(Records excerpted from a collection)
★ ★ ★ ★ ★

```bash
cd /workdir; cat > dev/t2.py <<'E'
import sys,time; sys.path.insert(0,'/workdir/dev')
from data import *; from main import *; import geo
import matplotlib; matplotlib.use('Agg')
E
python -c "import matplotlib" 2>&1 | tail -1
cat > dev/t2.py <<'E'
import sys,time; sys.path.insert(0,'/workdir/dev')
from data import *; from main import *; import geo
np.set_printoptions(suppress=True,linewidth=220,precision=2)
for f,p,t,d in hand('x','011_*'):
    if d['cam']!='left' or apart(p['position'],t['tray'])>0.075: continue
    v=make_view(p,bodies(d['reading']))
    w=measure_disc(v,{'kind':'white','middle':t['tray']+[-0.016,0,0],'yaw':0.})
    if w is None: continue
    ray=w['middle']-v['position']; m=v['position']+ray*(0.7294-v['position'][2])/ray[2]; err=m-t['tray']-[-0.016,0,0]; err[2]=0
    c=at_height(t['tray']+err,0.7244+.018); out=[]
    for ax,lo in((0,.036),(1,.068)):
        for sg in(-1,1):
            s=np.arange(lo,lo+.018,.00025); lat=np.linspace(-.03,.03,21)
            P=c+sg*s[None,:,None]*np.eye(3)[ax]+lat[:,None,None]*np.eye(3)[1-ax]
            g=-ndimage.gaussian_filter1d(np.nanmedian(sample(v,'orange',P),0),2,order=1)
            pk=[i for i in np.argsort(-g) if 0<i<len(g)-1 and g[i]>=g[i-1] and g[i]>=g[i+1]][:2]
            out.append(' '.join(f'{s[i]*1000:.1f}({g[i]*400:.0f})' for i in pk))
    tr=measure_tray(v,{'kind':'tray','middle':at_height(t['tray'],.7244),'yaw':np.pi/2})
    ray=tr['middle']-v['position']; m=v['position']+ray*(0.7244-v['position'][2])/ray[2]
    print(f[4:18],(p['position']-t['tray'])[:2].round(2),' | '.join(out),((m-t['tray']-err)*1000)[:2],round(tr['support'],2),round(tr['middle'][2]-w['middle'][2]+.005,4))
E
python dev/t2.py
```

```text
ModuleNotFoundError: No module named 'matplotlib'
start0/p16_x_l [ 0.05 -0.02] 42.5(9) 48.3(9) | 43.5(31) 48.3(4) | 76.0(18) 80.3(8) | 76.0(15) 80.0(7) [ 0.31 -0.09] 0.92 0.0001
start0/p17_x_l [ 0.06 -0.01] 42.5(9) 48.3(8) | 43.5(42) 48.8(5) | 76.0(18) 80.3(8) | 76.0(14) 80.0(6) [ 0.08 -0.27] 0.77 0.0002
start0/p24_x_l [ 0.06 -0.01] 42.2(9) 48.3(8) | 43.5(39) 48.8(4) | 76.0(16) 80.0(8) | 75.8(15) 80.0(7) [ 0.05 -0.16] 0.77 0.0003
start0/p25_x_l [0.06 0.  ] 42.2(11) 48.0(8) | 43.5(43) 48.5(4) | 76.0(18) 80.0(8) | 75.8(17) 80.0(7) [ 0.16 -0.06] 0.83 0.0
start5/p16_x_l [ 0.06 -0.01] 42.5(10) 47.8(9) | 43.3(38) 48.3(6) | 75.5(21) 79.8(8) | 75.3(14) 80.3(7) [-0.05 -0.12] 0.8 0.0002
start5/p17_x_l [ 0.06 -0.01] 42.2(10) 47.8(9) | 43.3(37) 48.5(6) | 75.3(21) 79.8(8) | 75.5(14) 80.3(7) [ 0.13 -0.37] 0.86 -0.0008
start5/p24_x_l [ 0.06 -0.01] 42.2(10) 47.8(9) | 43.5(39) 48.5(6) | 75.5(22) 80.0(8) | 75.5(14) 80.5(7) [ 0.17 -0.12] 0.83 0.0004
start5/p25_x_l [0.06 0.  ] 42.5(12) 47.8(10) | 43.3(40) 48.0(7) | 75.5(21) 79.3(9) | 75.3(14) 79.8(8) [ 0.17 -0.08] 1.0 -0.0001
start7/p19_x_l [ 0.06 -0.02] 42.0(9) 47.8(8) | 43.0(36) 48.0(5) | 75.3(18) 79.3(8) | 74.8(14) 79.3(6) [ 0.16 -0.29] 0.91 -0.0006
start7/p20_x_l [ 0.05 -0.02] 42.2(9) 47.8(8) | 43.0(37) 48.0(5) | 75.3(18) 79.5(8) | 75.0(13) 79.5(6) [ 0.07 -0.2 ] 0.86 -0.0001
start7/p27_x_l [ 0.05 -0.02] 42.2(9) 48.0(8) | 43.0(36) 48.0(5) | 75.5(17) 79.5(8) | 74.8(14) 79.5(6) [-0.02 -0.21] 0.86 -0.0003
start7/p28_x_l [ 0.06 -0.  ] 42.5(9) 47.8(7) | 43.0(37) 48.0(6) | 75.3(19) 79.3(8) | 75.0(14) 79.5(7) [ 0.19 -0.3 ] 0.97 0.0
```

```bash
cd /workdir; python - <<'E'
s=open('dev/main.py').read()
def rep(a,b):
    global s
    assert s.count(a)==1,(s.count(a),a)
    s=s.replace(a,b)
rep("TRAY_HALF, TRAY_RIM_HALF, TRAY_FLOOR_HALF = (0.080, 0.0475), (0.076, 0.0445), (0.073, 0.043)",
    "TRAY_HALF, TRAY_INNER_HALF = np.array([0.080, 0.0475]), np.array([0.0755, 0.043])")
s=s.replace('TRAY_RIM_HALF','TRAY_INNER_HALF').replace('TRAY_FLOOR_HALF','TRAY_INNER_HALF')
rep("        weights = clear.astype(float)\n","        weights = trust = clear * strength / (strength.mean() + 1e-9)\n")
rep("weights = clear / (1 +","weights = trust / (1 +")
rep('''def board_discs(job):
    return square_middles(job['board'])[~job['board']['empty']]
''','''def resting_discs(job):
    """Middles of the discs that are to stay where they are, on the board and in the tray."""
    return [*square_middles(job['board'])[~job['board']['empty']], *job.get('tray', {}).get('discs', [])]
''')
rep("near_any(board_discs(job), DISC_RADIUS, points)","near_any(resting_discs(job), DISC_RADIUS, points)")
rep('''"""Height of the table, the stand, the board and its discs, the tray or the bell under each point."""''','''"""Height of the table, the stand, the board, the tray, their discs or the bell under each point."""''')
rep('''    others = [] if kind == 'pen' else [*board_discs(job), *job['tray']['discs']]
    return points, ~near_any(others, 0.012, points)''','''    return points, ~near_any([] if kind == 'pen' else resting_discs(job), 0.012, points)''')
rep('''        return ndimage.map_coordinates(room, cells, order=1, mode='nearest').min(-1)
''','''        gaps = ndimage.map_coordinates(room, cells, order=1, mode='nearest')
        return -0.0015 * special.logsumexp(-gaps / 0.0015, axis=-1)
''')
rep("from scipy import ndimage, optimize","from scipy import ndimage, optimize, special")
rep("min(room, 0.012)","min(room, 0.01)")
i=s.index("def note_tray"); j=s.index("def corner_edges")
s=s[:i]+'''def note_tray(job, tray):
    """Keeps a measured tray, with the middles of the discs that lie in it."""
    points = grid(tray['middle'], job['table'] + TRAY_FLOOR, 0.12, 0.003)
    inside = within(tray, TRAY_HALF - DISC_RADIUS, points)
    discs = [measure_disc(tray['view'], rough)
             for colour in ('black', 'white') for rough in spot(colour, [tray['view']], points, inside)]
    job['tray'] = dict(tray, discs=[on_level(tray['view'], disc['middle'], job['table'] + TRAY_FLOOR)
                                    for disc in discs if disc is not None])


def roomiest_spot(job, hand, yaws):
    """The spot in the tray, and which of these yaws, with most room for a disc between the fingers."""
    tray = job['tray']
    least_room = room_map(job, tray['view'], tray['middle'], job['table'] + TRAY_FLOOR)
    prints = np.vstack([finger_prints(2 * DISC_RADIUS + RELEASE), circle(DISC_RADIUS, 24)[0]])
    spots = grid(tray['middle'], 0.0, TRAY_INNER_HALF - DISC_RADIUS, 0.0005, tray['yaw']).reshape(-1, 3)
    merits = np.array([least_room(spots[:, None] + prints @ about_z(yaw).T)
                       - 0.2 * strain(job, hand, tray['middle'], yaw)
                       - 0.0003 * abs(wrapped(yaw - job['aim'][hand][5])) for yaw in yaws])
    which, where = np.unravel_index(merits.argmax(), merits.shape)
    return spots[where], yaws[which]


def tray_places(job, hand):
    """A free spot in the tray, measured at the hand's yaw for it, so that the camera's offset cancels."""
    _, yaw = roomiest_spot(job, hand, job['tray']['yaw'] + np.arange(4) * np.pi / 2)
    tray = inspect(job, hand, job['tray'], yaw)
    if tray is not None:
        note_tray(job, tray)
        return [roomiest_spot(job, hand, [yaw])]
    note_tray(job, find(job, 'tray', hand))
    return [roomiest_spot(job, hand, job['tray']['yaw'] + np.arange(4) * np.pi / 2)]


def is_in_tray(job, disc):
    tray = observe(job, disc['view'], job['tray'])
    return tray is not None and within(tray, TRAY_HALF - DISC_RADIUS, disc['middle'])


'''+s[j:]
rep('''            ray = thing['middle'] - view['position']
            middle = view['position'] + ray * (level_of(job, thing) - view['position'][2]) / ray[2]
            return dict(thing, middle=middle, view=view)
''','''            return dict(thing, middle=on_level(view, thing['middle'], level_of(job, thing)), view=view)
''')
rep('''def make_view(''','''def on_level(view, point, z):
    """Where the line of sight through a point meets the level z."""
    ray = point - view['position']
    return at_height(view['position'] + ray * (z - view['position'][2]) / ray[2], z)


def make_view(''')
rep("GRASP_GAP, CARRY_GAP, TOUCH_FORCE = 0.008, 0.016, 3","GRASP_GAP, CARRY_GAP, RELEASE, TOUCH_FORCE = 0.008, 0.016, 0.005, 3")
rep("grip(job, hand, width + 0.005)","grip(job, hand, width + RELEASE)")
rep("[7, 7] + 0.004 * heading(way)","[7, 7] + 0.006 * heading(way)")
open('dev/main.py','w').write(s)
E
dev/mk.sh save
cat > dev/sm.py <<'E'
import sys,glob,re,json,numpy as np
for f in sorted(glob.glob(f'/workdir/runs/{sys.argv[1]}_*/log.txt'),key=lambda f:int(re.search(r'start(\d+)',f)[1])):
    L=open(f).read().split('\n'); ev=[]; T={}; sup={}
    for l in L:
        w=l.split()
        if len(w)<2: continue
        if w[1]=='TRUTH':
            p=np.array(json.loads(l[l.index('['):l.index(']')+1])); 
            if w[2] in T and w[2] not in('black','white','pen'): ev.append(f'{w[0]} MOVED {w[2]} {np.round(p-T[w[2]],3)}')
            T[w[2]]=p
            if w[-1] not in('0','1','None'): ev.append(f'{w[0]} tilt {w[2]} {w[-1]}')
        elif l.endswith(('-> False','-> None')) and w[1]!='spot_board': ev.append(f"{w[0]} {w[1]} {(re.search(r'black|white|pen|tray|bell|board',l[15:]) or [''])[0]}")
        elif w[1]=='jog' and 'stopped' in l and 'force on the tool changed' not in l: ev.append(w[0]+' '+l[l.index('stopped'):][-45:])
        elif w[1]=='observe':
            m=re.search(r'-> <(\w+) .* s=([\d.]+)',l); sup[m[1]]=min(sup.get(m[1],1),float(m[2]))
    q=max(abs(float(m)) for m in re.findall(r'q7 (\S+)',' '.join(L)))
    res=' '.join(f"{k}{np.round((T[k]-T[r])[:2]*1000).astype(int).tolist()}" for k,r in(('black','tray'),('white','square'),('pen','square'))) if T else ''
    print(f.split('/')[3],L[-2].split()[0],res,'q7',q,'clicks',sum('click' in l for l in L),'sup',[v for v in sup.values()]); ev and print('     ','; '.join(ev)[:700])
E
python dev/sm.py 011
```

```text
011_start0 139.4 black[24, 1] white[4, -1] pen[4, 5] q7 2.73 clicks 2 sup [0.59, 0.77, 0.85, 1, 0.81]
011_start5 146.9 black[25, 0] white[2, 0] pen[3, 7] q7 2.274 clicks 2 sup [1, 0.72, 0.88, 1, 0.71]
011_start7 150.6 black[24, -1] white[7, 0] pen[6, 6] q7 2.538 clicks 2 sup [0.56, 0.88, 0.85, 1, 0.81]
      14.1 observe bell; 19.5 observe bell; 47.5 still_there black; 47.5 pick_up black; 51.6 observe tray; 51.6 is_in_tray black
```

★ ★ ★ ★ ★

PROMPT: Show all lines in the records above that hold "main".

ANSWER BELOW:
from data import *; from main import *; import geo
from data import *; from main import *; import geo
s=open('dev/main.py').read()
open('dev/main.py','w').write(s)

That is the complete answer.